La vraie nature de l’indécence

Ce scandale-là étant mort-né, rien n’interdit de changer de ministre pour les bonnes raisons.

"L'affaire Maxime Bernier"


Ce n’est pas la robe de sa conjointe qui aurait dû choquer les convives, lors de la prestation de serment de Maxime Bernier comme ministre des Affaires étrangères. C’est la nomination elle-même, dont l’indécence est devenue manifeste depuis.

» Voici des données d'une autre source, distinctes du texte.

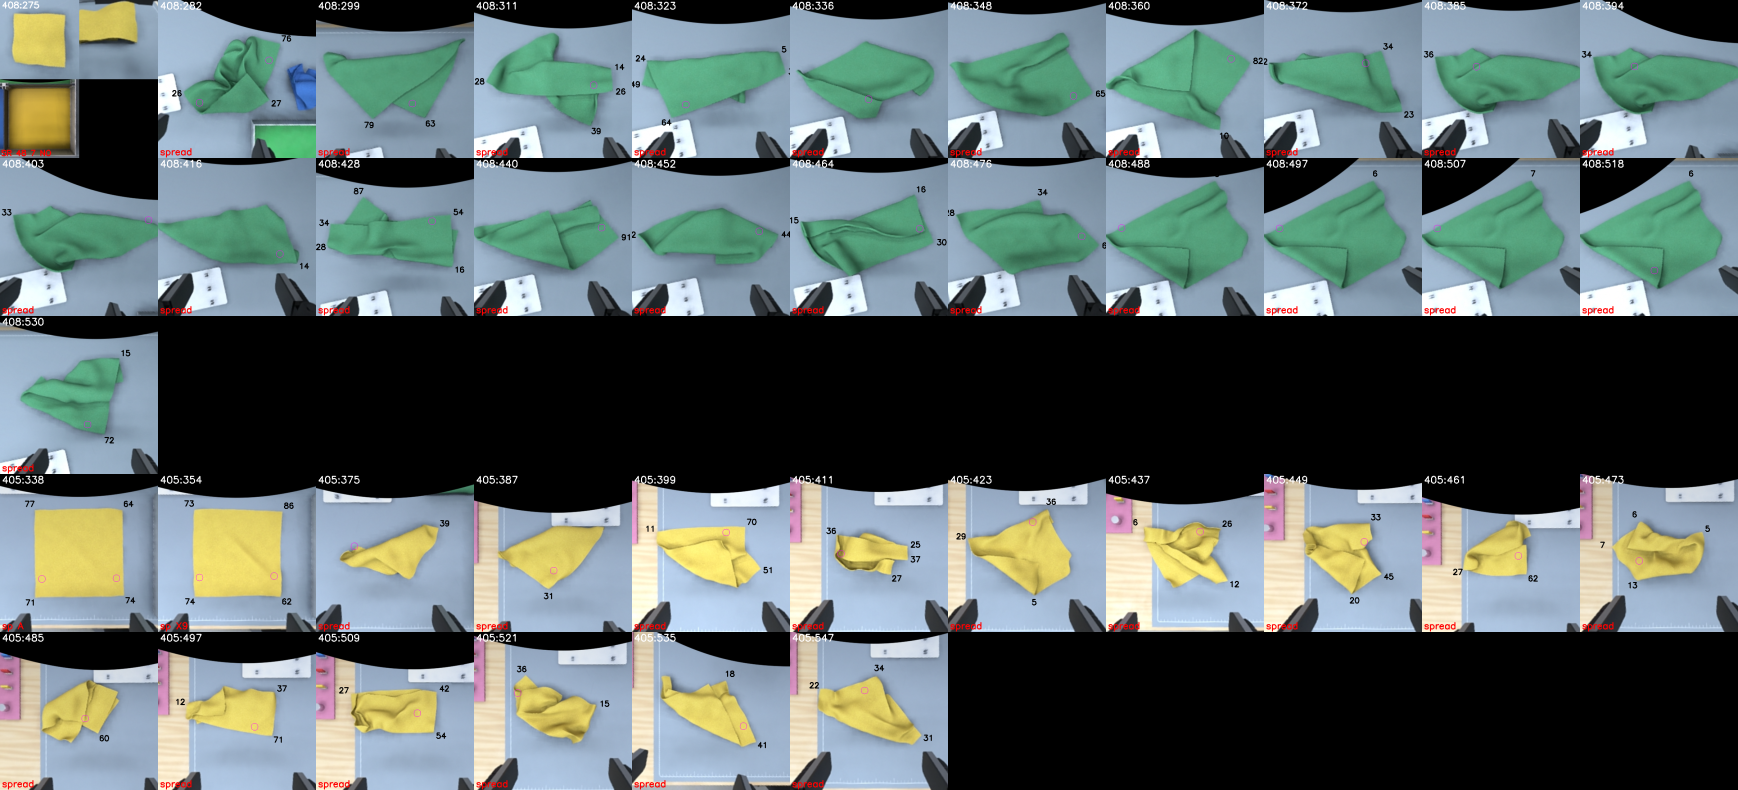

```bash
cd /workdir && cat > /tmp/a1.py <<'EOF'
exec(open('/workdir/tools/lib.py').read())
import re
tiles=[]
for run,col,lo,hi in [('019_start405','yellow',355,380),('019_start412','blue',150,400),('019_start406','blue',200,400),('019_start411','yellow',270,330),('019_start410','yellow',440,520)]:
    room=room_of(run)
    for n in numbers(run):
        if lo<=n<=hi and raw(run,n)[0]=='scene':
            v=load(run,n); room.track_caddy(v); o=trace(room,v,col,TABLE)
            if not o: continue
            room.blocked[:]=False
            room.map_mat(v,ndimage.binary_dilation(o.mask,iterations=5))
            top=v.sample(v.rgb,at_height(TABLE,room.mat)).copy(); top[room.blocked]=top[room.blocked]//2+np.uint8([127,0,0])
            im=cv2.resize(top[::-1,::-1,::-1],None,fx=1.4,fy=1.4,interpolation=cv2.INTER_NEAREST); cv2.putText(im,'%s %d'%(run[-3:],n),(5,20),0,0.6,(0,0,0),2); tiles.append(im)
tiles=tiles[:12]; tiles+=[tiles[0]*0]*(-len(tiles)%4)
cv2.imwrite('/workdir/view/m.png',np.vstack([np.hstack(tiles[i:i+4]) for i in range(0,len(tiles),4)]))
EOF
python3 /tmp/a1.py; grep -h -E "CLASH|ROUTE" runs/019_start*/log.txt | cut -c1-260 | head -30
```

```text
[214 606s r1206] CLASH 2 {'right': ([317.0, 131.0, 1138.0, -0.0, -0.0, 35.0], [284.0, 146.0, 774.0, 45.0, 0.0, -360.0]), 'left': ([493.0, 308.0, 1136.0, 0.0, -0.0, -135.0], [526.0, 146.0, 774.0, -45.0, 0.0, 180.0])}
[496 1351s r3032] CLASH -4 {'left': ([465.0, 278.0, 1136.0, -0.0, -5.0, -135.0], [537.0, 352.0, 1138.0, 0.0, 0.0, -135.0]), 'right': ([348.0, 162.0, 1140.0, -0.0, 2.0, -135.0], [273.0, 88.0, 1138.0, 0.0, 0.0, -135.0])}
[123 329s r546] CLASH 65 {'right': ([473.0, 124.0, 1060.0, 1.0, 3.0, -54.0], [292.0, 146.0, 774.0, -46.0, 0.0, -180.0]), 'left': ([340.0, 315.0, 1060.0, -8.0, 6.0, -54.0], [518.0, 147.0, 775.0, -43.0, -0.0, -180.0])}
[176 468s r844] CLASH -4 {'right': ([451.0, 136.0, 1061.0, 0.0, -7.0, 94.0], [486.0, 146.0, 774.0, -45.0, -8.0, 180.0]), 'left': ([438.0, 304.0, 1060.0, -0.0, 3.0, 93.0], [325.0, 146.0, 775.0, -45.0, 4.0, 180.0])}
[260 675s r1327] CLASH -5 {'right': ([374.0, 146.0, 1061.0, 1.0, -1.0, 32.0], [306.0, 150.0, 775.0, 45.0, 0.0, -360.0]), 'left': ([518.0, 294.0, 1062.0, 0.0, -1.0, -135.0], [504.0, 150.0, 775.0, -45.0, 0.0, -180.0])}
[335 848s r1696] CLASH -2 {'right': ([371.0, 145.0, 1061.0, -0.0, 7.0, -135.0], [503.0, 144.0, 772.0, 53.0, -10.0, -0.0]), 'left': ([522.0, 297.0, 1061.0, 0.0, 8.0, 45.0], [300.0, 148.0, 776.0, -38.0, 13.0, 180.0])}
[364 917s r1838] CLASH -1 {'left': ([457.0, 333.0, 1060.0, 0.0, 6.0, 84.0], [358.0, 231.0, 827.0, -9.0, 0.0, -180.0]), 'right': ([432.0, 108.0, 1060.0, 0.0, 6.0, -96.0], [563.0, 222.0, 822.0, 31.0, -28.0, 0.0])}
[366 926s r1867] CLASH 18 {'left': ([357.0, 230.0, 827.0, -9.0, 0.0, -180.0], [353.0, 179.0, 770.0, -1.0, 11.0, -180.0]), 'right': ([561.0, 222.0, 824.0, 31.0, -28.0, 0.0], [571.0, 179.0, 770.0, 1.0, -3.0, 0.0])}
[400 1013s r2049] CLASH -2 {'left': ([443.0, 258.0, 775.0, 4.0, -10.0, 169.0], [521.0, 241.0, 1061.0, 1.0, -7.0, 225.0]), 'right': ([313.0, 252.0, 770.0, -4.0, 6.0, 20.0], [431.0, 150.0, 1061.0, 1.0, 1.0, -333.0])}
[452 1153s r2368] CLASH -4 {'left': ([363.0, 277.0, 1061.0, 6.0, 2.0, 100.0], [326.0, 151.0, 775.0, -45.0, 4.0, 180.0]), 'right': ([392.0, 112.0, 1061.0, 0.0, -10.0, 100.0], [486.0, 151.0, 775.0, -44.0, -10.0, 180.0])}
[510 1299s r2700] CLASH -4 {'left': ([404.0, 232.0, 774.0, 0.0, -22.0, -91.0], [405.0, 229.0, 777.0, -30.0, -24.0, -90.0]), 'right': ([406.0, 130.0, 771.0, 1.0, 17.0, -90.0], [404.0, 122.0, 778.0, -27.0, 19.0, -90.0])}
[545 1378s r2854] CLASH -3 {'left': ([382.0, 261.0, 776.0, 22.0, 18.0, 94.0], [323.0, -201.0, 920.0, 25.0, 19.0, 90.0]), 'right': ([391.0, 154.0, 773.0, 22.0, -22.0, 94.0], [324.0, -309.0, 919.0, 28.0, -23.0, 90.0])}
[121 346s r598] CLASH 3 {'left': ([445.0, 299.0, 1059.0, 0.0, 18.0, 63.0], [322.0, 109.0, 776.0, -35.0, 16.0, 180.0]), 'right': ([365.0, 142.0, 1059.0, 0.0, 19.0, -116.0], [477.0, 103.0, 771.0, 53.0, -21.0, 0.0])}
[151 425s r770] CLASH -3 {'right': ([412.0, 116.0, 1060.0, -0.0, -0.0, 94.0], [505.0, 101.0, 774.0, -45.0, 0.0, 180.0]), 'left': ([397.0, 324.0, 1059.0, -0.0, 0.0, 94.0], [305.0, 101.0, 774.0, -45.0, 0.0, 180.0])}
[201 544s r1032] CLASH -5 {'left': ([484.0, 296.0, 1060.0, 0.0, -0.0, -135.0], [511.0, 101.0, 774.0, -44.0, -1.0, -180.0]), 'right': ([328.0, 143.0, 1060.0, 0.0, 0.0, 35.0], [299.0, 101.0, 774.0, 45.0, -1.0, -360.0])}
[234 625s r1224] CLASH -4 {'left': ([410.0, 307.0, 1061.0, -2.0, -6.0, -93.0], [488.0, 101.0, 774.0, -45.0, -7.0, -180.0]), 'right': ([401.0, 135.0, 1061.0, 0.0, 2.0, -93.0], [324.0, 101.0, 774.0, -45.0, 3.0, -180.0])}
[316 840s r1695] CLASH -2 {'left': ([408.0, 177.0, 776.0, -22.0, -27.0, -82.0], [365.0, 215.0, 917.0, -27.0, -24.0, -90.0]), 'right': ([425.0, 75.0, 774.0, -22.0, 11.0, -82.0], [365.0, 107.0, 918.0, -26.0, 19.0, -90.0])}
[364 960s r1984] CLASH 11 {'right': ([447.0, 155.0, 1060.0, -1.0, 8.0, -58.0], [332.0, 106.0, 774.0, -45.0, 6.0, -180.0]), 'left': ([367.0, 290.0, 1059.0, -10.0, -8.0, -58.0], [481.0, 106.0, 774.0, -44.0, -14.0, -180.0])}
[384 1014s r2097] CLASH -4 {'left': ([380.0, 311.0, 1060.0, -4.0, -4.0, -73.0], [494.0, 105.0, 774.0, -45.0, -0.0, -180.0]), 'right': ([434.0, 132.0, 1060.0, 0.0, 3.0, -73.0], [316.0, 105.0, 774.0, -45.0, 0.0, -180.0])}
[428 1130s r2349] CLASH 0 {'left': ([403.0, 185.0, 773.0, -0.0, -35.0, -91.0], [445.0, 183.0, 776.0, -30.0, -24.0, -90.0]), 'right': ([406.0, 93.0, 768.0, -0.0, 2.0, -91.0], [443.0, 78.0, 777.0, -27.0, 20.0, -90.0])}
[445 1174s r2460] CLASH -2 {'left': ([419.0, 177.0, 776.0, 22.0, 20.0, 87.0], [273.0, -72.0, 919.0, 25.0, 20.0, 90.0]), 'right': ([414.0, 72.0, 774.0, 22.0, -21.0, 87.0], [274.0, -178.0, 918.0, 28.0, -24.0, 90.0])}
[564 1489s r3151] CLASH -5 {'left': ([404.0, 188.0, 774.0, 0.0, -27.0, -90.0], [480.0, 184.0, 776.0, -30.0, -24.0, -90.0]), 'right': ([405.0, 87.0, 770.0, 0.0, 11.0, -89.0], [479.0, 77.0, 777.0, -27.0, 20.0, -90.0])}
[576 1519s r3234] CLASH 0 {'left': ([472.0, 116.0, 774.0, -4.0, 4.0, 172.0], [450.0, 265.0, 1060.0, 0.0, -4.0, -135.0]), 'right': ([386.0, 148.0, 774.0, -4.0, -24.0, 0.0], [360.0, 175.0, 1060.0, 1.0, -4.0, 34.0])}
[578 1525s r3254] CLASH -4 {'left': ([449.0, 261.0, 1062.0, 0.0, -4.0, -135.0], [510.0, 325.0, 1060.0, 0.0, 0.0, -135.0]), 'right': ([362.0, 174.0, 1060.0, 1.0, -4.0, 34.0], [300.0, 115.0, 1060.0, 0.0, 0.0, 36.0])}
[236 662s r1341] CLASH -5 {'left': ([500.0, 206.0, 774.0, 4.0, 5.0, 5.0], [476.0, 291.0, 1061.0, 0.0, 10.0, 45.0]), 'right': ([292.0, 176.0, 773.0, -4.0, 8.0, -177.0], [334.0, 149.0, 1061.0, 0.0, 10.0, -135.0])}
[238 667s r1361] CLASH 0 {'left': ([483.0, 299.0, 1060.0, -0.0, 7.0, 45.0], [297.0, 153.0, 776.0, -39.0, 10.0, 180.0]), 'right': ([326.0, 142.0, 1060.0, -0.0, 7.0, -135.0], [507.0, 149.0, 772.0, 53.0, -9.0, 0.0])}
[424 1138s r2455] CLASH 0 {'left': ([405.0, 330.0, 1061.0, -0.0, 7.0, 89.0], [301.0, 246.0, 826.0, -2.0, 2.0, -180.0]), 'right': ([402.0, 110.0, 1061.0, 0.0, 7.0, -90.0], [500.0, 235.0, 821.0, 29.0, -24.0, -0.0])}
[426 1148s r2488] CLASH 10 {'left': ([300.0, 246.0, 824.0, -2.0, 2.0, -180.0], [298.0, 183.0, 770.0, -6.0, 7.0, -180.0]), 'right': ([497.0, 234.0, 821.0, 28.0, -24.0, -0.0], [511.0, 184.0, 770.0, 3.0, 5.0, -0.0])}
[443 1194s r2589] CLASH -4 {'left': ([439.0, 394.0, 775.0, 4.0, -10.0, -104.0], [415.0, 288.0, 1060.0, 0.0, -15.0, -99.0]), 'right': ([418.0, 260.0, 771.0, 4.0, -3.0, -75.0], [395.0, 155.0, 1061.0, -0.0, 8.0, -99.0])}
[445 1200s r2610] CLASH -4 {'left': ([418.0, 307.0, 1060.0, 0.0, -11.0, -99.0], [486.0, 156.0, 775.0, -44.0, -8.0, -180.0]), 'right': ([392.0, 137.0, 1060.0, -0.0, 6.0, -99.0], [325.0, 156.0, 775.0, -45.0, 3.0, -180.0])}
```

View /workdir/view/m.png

En regardant les jambes de l’amie de Maxime Bernier dans le journal, hier matin, mes pensées se sont mises à vagabonder pour se fixer sur cette question un peu vulgaire: le Canada a-t-il déjà eu comme ministres des Affaires étrangères une telle succession de deux de pique ?
Maxime Bernier, pas plus que Peter MacKay, n’était préparé pour ces hautes fonctions.
Je me souviens l’avoir interviewé dans un café de Saint-Georges-de-Beauce, au lendemain de sa victoire éclatante – la plus grande majorité au Québec.
Non pas que ce soit un sous-doué, loin de là. Mais dans cette heure de discussion, jamais n’a-t-il été question des relations internationales. Rien dans son curriculum vitæ n’indique la moindre préparation pour devenir chef de la diplomatie dans un pays qui, naguère, avait des prétentions de grandeur en la matière.
Formé en administration à l’UQAM, puis en droit à Ottawa, il a fait carrière essentiellement du côté de la chose économique, dans le secteur privé comme public. Au cabinet de Bernard Landry, aux Finances, il s’occupait d’assurances et de valeurs mobilières. Oh, lors de son bref passage à la Commission des valeurs mobilières, il s’est occupé des relations internationales de l’organisme.
Mais ses sujets de prédilection sont de deux ordres: l’économie et les relations fédéral-provincial. Idéologue néolibéral à ses heures, il s’est fait remarquer par des déclarations voulant que la hausse du prix du pétrole (je nous ramène il y a trois ans) était due à des politiques écologiques abusives. La greffe, on le voyait, finirait par prendre avec les conservateurs…
Mais ce dont on a surtout parlé, c’était de sa vision du fédéralisme. Nationaliste convaincu, il a été un des inspirateurs du «discours de Québec» de Stephen Harper. Déséquilibre fiscal, retrait du fédéral des champs de compétence provinciaux: c’était sa marotte.
Le voir à l’Industrie était déjà un bond considérable, mais le néophyte s’en est tiré.
Et après un an et demi, le voilà propulsé ministre des Affaires étrangères, lui qui est retard de deux coups d’État en Haïti. Qu’est-ce qu’on doit se bidonner au Ministère – pour ceux qui n’en braillent pas !
À Ottawa, quand on l’interroge sur les engagements du Canada concernant la peine de mort, ou sur la torture de prisonniers en Afghanistan, ou sur à peu près n’importe quel sujet un peu lourd, il n’a rien d’intelligent à dire.
Après Mackay, un autre sympathique poids plume, cette nomination ne peut pas être un accident. C’est un projet : nommer des figurants qui ne sauront pas faire contrepoids aux idées du bureau du premier ministre, aligné assez nettement sur l’administration Bush, elle-même discréditée dans son pays et dans le monde.
La seule consolidation importante de ce gouvernement en la matière a été le fruit d’une sous-traitance : on a confié à un comité présidé par l’ancien ministre libéral John Manley le soin de redessiner la politique canadienne en Afghanistan, en collaboration avec l’OTAN.
Et c’est ainsi que le Canada se fait volontairement de plus en plus insignifiant dans le monde. Le voilà, le scandale.
Pour le reste, il est vrai que cette femme n’a pas de casier judiciaire. Mais comme disaient les anciens, la femme de César doit être au-dessus de tout soupçon – César étant ici Maxime Bernier : il doit surveiller ses relations.
À part le premier ministre, le ministre de la Défense, le procureur général et le ministre de la Sécurité publique, personne n’a de poste plus délicat que le ministre des Affaires étrangères, lui qui manipule des documents top secret et qui est en contact avec des gouvernements étrangers.
On ignore quand Maxime Bernier a été mis au courant des relations passées de sa compagne, avec qui il a rompu. Mais même si c’est de l’histoire ancienne, elle a été suffisamment intime avec des acteurs importants du crime organisé pendant suffisamment d’années pour que cela devienne d’intérêt public. Et un légitime sujet d’inquiétude pour le ministre, assez pour le forcer à choisir entre l’amour et les Affaires étrangères.
Ce scandale-là étant mort-né, rien n’interdit de changer de ministre pour les bonnes raisons.